Según la diputada socialista María José Salvador —se lo ha currado—, acceder a este tipo de solución habitacional, como dicen los puristas, supone encadenarse al banco a razón de entre 700 y 900 euros al mes durante 25 años, amén de poner por adelantado cerca de 46.224 euros. Y eso sin tener en cuenta impuestos y gastos asociados. Ni un pero le pongo, aunque por alguna razón que se me escapa, cuando el Botànic subió en 2023 el precio del metro cuadrado 400 euros de una tacada, este tipo de cálculos no procedía. Estas cosas, en política, pasan.
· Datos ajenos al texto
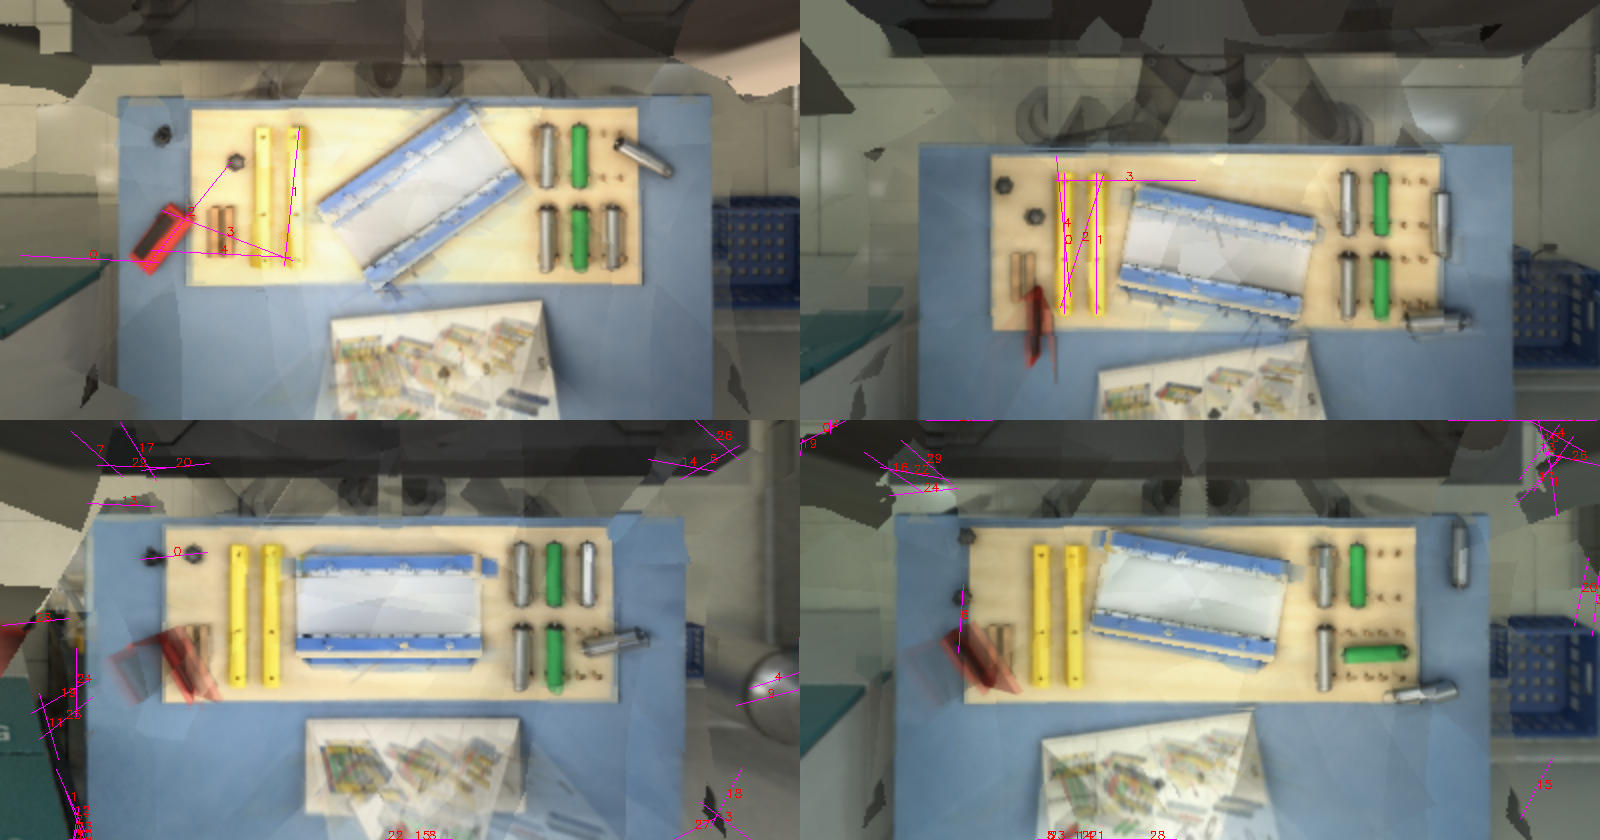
No le afeo el cálculo a la diputada, pero no está hablando de gente que no puede acceder a una casa sino de la que sí puede pero quiere algo mejor a costa de otros. Entre 700 y 900 euros al mes es el típico gasto fijo que si la vida te da un sustito, acabas embargado. Si te arriesgas es porque puedes. Y luego se olvida que no hay VPP que no incluya otro chorro de gastos fijos: portero, jardineros, mantenimiento del gimnasio y el padel, sin olvidar esa piscina —símbolo de estatus— tan minúscula que el 15 de julio el agua ya está tan caliente que parece que te estés bañando en lefa. Esto, por lo bajo, ya que el cálculo es para pisos de 90 metros cuadrados; los de 150 no lo quiero ni pensar. No hace falta un MBA para entender que el que puede superar todos esos obstáculos no necesita ayuda de ningún tipo.

Y luego, de telón de fondo, el problema de la vivienda. Como no se puede solucionar para todo el mundo, la VPP es la solución para los de siempre, que el resto ya se está acostumbrando a la precariedad, y el que hoy traga con el coliving como solución, le aprietas las tuercas un poquito y ya comulgará con el bajounpuenting.